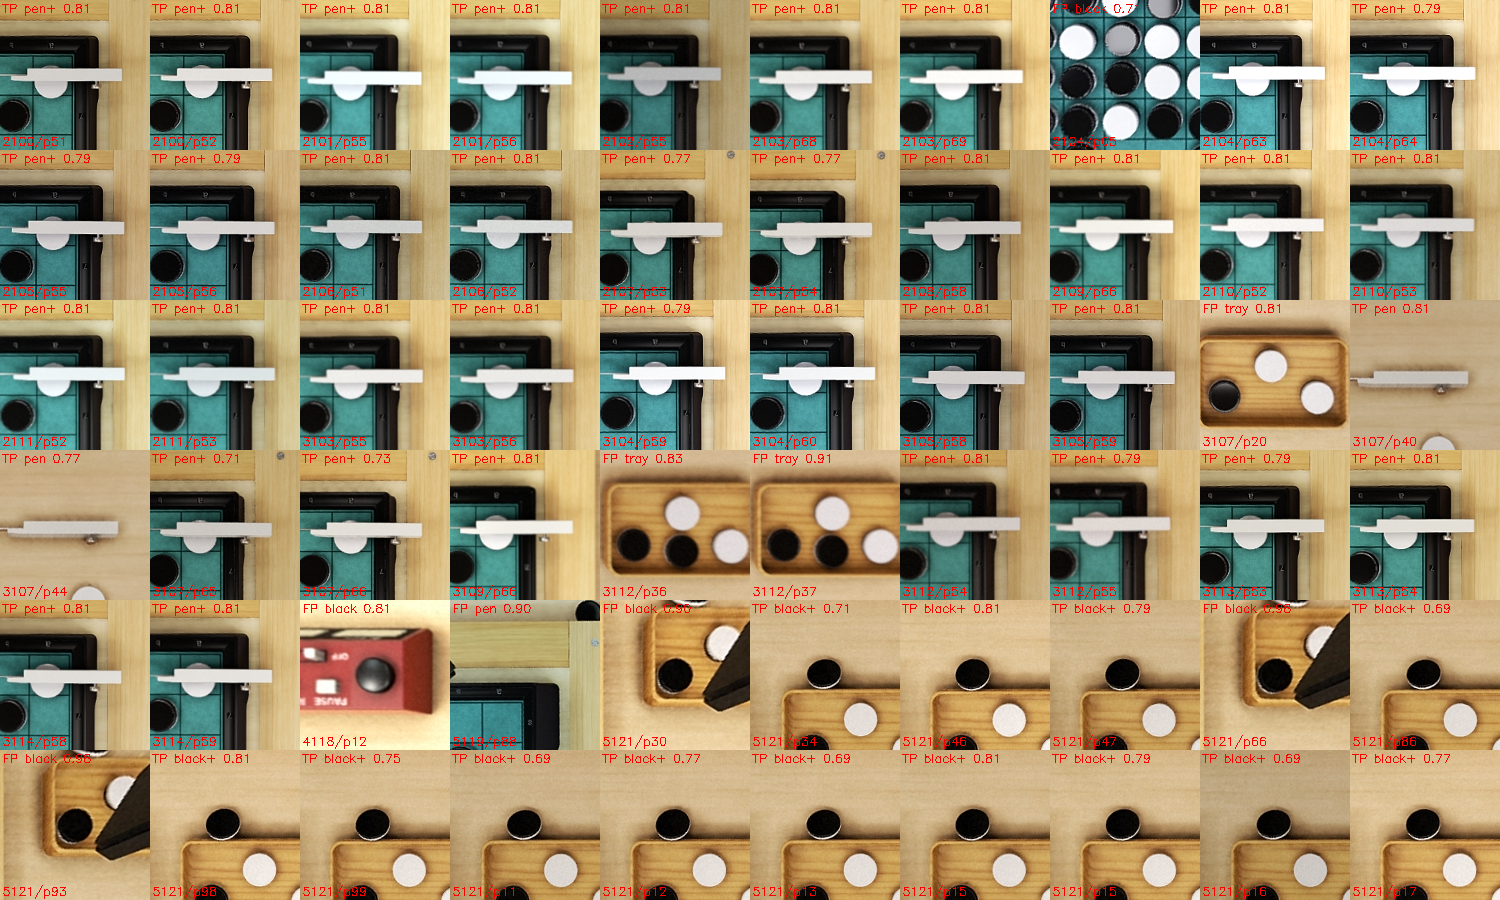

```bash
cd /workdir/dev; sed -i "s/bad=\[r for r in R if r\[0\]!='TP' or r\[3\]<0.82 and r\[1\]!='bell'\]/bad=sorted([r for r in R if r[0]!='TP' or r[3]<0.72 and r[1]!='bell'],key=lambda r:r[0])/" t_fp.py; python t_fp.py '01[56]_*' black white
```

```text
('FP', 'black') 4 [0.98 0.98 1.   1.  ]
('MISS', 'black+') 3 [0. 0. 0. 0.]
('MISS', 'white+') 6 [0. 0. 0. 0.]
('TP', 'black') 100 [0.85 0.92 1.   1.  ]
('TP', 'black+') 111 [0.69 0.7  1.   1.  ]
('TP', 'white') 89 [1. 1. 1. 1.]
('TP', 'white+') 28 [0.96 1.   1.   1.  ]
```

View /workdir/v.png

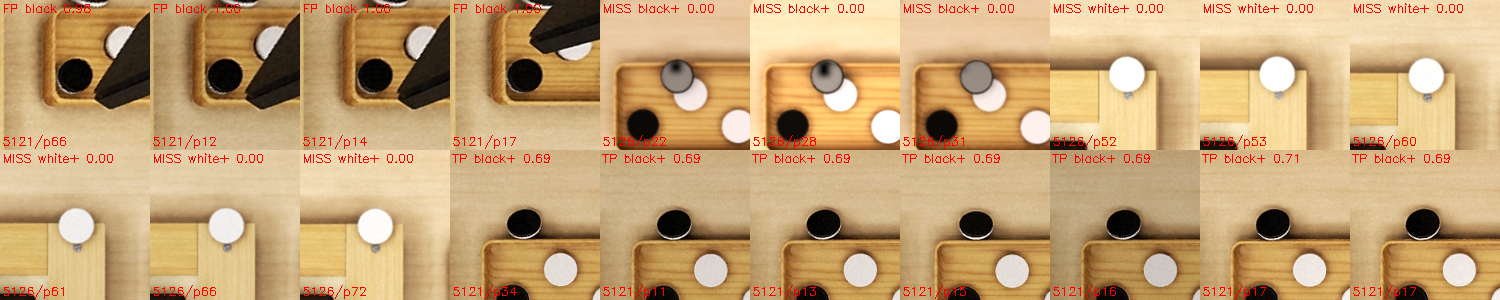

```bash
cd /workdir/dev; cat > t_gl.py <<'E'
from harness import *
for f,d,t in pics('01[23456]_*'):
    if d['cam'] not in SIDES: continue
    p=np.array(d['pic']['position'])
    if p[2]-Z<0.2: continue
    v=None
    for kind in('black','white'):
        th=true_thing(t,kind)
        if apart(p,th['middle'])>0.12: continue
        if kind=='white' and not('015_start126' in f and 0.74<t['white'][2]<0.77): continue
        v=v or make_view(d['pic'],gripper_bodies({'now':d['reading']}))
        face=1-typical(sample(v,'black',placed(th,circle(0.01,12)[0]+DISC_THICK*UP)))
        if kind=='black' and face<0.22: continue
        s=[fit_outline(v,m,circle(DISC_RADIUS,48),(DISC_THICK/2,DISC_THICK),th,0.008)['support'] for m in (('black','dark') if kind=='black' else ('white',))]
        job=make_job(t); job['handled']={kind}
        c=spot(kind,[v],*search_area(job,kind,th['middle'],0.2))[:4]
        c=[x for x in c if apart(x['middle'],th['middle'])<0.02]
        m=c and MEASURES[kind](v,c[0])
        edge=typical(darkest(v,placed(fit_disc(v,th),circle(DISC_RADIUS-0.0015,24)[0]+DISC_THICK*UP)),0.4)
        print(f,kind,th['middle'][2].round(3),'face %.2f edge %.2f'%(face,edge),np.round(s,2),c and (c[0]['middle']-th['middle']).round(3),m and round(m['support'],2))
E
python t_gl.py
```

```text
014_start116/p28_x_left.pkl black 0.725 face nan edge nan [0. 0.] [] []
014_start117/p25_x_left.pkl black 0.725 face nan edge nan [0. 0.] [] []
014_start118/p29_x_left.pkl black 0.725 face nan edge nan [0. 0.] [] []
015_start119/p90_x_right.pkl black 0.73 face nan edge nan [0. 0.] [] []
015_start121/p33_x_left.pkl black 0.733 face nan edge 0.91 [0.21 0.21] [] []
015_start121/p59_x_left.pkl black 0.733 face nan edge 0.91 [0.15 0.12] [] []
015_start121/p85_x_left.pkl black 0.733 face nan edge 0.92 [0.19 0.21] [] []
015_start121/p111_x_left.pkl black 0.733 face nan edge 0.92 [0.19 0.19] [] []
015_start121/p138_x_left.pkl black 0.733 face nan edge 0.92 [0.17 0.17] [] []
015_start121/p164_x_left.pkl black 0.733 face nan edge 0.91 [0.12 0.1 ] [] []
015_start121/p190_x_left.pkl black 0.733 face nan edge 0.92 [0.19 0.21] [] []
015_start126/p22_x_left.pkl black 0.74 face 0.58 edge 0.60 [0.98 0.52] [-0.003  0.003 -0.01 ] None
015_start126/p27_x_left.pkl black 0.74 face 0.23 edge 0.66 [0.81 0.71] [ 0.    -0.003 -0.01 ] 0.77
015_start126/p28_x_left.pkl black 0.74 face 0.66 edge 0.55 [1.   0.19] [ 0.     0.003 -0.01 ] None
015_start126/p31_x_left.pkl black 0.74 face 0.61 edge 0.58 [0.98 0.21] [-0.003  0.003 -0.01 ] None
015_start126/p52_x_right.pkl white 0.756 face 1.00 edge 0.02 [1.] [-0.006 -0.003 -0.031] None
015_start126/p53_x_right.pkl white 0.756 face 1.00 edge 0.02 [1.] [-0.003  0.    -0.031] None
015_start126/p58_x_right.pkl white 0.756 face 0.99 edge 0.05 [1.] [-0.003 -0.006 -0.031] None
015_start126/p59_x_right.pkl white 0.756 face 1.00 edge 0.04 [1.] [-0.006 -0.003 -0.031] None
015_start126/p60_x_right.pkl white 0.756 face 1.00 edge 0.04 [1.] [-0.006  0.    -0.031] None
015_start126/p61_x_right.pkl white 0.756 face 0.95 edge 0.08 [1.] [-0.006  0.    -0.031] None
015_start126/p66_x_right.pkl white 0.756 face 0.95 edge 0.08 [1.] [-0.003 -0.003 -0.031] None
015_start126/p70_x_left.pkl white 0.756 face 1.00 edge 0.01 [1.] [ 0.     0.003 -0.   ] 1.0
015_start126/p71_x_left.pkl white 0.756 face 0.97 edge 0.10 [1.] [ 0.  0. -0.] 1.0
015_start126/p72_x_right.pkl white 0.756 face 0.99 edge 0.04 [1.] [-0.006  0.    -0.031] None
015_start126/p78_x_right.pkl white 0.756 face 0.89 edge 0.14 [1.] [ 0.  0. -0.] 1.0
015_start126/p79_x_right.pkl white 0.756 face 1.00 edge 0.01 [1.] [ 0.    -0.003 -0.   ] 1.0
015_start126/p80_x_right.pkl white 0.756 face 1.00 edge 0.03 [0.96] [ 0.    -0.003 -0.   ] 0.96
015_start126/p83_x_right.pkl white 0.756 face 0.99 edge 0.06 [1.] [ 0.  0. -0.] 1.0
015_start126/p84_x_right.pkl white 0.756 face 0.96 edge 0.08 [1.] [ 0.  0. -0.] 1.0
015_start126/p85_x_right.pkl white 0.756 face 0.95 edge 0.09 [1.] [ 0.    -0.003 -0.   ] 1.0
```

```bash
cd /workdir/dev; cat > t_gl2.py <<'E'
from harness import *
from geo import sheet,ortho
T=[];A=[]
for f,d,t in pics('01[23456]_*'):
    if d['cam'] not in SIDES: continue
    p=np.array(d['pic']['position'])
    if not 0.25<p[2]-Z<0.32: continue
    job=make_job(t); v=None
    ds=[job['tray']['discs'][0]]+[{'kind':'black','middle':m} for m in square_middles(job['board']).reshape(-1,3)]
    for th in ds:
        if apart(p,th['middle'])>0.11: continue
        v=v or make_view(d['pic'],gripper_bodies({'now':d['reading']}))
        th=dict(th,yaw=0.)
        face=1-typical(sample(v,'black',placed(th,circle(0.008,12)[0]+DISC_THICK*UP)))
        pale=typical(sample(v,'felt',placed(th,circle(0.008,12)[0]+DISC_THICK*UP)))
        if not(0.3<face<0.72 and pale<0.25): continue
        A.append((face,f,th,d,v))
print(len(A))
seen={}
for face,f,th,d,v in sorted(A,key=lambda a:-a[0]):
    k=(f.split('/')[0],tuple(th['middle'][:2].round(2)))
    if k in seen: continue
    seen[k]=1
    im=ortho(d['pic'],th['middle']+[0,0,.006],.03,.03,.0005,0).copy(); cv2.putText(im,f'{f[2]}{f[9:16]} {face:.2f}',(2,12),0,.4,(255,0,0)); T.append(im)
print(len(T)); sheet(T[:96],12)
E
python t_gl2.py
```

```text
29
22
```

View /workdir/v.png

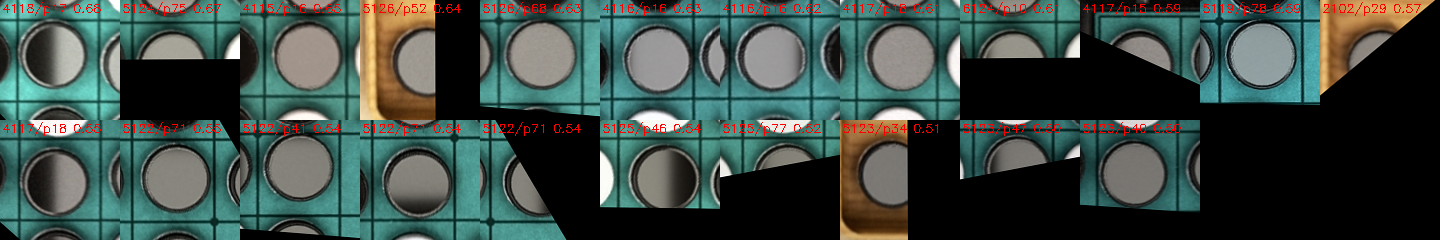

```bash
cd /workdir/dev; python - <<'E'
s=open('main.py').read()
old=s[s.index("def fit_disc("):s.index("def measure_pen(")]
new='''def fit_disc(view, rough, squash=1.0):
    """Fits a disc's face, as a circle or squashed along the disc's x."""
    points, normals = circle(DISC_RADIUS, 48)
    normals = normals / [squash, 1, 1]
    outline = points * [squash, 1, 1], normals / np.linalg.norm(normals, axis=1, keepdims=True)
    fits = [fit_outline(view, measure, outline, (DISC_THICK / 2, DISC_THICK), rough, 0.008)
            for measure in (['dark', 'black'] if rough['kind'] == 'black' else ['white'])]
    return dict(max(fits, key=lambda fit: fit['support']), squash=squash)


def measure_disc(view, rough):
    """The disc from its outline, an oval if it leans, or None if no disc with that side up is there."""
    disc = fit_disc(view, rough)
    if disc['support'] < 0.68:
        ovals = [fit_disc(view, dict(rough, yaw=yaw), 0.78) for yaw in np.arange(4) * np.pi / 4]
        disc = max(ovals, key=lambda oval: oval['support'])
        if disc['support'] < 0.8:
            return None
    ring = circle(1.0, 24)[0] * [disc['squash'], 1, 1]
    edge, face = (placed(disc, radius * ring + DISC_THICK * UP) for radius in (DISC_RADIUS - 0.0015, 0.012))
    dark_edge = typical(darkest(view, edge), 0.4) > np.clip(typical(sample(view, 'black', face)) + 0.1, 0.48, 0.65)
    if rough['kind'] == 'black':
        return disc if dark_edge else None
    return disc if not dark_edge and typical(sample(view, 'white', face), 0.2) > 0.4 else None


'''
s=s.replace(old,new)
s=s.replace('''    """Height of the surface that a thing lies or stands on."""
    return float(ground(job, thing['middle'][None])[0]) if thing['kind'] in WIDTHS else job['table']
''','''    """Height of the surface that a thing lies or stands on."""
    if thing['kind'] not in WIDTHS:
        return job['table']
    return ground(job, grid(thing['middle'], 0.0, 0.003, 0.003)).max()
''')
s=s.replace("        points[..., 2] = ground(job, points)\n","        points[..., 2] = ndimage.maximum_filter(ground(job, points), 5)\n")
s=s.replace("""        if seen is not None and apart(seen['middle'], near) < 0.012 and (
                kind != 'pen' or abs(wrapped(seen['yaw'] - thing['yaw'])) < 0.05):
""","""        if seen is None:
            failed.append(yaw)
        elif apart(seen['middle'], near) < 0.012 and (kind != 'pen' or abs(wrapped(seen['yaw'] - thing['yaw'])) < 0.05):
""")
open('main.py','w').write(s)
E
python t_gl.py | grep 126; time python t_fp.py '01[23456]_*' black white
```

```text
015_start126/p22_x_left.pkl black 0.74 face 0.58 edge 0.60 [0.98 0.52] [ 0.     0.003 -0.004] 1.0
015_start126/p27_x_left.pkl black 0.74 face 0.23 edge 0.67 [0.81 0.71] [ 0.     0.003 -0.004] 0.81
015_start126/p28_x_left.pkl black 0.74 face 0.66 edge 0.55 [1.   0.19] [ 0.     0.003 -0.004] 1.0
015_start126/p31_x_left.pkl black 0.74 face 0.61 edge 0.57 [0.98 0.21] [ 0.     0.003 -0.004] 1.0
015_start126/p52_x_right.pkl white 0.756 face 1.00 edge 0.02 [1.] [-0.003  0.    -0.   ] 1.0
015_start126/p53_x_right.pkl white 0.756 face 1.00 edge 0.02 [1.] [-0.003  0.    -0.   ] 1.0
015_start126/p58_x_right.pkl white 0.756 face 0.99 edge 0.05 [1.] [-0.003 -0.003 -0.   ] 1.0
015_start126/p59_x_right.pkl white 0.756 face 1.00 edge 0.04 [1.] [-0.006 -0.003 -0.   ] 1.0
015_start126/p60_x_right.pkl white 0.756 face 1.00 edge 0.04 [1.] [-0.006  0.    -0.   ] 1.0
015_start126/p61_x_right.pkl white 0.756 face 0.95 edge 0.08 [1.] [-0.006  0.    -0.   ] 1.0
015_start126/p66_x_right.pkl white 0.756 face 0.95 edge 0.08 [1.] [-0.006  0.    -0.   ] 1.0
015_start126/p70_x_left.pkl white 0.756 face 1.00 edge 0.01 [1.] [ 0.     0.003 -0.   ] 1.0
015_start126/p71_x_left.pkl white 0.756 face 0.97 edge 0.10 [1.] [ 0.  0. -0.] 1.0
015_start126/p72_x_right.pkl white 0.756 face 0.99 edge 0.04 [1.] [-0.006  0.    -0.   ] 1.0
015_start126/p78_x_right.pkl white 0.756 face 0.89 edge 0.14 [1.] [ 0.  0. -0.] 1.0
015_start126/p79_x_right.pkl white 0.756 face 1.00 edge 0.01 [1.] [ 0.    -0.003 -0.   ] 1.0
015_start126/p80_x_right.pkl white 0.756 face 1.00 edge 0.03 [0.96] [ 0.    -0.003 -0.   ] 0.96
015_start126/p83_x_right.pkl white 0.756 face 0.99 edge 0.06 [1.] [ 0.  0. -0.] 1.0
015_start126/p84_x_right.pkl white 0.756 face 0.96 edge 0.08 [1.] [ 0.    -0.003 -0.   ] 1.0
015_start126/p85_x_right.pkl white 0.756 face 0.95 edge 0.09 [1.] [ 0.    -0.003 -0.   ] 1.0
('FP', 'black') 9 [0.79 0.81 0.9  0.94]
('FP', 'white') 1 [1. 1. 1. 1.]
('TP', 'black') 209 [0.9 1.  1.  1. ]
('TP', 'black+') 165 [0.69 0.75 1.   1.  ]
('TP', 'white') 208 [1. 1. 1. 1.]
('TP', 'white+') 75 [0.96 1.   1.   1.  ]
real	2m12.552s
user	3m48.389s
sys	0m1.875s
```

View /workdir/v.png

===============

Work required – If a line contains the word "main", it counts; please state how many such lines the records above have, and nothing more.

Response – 2